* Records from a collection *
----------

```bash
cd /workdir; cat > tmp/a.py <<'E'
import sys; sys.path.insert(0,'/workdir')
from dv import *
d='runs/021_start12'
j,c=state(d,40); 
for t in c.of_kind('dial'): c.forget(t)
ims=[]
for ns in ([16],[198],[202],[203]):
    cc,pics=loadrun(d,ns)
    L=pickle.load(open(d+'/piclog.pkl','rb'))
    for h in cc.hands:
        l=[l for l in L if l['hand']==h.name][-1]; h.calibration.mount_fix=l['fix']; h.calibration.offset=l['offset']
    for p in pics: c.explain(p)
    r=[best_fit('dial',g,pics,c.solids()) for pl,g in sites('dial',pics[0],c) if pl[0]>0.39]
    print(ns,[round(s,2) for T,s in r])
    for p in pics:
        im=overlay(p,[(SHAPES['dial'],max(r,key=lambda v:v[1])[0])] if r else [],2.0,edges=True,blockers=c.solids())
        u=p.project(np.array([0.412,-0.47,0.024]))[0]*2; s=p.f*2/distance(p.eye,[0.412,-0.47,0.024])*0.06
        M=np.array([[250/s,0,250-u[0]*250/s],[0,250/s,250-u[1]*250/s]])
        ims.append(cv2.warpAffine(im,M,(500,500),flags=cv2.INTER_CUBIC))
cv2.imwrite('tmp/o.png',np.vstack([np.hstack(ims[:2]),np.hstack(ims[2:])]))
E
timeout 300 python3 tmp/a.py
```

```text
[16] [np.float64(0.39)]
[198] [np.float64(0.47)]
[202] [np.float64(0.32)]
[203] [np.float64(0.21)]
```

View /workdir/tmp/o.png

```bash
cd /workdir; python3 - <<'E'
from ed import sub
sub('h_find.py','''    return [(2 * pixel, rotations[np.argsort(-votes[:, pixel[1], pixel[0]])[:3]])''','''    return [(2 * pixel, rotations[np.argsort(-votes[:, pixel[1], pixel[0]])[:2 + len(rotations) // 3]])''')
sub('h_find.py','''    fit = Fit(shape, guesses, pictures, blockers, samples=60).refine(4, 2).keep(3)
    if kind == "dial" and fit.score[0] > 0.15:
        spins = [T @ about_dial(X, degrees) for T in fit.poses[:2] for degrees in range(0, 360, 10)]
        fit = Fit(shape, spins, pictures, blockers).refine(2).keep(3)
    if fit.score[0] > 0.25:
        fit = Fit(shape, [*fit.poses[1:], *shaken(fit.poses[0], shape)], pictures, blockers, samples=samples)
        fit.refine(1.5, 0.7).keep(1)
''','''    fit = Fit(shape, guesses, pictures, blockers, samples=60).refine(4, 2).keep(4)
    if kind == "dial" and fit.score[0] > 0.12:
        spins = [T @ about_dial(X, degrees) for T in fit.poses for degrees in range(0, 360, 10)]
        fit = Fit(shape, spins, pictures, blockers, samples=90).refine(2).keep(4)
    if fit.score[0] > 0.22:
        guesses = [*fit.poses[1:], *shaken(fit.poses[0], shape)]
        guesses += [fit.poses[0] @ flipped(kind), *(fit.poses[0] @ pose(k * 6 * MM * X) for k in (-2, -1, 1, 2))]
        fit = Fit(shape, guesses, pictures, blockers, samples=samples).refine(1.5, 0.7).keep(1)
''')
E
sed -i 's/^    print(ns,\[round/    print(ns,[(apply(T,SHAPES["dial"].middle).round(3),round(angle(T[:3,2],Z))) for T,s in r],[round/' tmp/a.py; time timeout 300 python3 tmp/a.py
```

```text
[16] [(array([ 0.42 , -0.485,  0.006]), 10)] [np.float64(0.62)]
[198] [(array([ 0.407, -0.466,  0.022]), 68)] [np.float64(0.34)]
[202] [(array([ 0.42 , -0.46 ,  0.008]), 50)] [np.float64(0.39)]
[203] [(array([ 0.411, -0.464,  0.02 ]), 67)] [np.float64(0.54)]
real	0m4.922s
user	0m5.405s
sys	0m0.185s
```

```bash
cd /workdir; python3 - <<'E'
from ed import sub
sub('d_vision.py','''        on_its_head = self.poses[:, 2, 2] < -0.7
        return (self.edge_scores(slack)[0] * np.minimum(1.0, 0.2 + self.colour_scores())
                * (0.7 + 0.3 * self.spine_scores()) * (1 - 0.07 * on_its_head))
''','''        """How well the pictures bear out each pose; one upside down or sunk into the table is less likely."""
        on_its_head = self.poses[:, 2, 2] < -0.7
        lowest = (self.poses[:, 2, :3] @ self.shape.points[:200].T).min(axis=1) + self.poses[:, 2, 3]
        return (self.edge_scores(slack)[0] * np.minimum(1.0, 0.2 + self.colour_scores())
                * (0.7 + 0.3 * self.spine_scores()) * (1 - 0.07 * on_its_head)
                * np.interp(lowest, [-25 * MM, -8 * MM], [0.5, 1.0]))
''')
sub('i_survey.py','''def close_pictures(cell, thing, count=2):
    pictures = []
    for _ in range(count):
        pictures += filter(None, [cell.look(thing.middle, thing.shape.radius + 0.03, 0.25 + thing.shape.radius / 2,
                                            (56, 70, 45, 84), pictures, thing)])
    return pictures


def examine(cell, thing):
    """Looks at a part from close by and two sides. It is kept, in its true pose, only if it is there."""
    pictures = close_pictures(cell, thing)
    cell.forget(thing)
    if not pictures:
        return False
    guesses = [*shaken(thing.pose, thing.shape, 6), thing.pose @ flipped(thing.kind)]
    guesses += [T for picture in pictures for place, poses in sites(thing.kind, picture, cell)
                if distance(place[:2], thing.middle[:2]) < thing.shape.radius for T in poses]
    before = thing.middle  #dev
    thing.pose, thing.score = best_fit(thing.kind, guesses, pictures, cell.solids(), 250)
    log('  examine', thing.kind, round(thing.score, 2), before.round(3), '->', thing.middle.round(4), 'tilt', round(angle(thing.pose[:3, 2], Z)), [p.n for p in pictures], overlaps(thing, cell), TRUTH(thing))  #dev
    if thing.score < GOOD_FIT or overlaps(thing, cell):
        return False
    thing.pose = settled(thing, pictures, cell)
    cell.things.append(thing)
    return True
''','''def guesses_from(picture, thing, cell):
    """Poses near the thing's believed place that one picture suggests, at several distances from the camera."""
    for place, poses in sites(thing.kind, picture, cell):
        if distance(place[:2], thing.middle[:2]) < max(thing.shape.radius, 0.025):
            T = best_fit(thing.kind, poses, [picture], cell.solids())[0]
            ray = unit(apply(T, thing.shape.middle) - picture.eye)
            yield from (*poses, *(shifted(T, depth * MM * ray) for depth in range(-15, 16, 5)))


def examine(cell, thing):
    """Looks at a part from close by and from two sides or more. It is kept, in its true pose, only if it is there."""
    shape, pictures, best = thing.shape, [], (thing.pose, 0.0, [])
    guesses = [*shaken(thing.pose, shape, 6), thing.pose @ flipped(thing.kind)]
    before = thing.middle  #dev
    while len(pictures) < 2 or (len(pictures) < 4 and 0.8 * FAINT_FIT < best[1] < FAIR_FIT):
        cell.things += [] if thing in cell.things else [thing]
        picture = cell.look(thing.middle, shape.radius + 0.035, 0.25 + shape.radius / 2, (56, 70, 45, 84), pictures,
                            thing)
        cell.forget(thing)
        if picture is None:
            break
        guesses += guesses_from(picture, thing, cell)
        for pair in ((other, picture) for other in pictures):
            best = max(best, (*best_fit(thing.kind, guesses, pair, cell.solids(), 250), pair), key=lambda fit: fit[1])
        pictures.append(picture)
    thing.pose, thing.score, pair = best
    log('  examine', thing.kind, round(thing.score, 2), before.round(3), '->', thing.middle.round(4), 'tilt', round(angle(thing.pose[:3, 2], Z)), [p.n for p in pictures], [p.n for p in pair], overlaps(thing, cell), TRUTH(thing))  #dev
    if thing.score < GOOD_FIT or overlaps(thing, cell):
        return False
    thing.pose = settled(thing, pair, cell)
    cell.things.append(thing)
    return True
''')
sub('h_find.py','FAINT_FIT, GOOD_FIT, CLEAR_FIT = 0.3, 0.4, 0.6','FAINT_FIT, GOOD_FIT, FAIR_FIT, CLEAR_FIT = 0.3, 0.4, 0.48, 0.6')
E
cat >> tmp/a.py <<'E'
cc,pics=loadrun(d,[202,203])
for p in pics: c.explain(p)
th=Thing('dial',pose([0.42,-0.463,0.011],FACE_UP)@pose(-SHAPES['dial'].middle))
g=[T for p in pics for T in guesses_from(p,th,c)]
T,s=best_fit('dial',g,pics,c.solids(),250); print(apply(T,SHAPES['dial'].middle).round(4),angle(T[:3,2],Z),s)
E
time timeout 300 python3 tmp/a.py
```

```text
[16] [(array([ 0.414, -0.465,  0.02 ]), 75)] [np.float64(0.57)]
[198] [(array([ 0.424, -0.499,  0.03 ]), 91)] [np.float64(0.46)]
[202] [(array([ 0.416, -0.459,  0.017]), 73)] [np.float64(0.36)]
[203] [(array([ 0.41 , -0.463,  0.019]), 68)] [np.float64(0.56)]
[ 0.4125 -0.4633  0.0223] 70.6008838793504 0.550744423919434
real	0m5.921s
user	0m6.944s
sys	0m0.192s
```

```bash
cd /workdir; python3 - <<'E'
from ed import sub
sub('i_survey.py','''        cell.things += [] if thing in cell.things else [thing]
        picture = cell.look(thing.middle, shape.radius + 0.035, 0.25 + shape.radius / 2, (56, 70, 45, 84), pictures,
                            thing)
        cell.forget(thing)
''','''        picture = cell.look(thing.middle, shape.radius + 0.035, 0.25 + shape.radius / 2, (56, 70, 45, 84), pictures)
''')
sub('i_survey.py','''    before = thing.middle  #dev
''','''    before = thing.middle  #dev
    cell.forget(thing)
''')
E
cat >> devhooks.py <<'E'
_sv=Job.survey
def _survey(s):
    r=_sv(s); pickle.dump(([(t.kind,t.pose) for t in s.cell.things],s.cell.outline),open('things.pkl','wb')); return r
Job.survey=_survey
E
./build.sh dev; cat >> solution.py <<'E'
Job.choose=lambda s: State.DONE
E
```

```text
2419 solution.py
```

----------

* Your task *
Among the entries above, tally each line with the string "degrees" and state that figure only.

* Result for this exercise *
2